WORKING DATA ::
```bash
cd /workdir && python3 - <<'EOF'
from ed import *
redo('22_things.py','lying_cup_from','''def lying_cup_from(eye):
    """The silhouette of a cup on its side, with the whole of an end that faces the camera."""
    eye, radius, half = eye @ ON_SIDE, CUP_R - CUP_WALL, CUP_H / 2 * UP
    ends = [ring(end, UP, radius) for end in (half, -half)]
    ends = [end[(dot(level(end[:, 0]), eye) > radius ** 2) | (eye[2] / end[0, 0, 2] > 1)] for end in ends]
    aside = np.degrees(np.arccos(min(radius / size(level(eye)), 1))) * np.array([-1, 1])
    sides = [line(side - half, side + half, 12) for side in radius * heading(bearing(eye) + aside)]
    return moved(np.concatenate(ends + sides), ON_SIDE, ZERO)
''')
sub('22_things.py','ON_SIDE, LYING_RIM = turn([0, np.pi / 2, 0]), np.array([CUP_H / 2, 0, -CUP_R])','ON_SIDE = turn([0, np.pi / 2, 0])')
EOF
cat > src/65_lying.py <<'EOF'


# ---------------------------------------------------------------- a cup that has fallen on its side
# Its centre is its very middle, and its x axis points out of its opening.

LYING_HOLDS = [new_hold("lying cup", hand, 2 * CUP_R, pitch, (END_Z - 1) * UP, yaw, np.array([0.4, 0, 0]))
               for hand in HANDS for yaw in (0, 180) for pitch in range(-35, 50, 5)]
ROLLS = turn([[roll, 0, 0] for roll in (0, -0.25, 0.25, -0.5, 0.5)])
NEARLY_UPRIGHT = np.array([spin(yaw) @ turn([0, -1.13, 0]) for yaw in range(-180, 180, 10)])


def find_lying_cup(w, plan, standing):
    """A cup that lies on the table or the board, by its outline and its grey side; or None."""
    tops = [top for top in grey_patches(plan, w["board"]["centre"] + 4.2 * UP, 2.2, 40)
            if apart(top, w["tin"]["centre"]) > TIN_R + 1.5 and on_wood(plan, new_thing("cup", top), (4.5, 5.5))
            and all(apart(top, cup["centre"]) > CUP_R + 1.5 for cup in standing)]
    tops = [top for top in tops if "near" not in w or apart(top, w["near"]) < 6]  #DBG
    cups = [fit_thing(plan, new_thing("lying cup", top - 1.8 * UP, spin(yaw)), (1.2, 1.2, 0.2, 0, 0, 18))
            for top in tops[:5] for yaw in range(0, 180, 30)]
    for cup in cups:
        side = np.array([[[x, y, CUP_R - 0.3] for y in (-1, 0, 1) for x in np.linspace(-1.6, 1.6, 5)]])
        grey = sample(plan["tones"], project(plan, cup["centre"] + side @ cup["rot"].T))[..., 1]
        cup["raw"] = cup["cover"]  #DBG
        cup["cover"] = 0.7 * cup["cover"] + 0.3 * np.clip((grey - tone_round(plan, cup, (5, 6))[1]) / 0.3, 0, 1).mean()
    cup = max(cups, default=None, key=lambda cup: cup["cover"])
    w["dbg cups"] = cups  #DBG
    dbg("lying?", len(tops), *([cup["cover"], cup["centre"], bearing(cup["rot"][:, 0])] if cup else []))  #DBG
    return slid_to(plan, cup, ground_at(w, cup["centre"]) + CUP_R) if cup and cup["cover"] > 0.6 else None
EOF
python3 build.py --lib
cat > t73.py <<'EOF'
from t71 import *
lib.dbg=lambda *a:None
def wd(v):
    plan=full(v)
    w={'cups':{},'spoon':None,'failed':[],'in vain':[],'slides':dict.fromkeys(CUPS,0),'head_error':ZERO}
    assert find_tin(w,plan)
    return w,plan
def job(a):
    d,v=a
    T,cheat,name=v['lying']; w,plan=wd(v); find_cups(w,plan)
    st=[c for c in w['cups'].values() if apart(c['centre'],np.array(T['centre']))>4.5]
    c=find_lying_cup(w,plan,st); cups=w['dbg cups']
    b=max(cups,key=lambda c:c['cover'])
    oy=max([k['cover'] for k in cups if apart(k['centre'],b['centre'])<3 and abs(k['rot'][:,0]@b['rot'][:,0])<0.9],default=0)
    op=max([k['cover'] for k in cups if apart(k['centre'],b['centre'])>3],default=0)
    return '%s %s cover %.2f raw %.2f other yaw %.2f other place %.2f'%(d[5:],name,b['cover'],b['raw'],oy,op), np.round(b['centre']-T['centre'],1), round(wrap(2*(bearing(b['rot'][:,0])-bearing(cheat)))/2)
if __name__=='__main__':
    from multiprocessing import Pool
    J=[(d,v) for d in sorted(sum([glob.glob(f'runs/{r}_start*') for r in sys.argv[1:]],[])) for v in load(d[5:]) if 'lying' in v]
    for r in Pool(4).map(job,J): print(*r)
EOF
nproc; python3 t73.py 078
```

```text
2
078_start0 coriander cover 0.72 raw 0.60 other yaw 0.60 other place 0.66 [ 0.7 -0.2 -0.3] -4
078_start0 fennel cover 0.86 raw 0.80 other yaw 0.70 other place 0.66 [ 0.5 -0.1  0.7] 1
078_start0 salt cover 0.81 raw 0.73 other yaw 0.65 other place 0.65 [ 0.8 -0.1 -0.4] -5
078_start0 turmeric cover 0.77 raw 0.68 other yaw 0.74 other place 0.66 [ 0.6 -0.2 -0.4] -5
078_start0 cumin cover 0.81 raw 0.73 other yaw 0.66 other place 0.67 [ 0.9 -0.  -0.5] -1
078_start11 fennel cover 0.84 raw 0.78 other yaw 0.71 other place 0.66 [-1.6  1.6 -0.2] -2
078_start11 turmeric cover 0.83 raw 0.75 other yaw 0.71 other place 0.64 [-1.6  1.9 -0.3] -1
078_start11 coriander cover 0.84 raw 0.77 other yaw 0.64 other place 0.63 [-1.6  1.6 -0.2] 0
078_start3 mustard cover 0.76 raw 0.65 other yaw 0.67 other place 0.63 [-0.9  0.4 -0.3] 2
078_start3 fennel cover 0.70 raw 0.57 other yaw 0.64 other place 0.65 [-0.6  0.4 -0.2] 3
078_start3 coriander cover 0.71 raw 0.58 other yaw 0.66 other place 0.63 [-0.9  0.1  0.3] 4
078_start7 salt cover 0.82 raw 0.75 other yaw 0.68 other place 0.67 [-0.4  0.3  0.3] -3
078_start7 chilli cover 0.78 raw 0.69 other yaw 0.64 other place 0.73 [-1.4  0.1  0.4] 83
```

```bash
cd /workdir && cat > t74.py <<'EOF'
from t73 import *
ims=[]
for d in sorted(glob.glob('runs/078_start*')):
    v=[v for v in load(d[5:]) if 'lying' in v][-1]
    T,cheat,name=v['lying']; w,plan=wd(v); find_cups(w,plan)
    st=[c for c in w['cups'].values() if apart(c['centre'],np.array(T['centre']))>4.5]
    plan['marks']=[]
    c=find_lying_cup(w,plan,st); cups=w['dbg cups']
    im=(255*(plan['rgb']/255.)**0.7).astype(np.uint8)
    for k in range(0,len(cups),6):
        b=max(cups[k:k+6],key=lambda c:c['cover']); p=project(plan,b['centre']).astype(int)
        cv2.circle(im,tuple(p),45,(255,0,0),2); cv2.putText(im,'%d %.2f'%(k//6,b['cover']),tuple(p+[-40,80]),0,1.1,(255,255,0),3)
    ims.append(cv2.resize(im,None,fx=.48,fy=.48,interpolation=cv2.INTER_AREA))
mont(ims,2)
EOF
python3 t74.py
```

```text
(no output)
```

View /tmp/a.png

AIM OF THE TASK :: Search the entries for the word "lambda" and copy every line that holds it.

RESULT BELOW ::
    cup = max(cups, default=None, key=lambda cup: cup["cover"])
lib.dbg=lambda *a:None
    b=max(cups,key=lambda c:c['cover'])
        b=max(cups[k:k+6],key=lambda c:c['cover']); p=project(plan,b['centre']).astype(int)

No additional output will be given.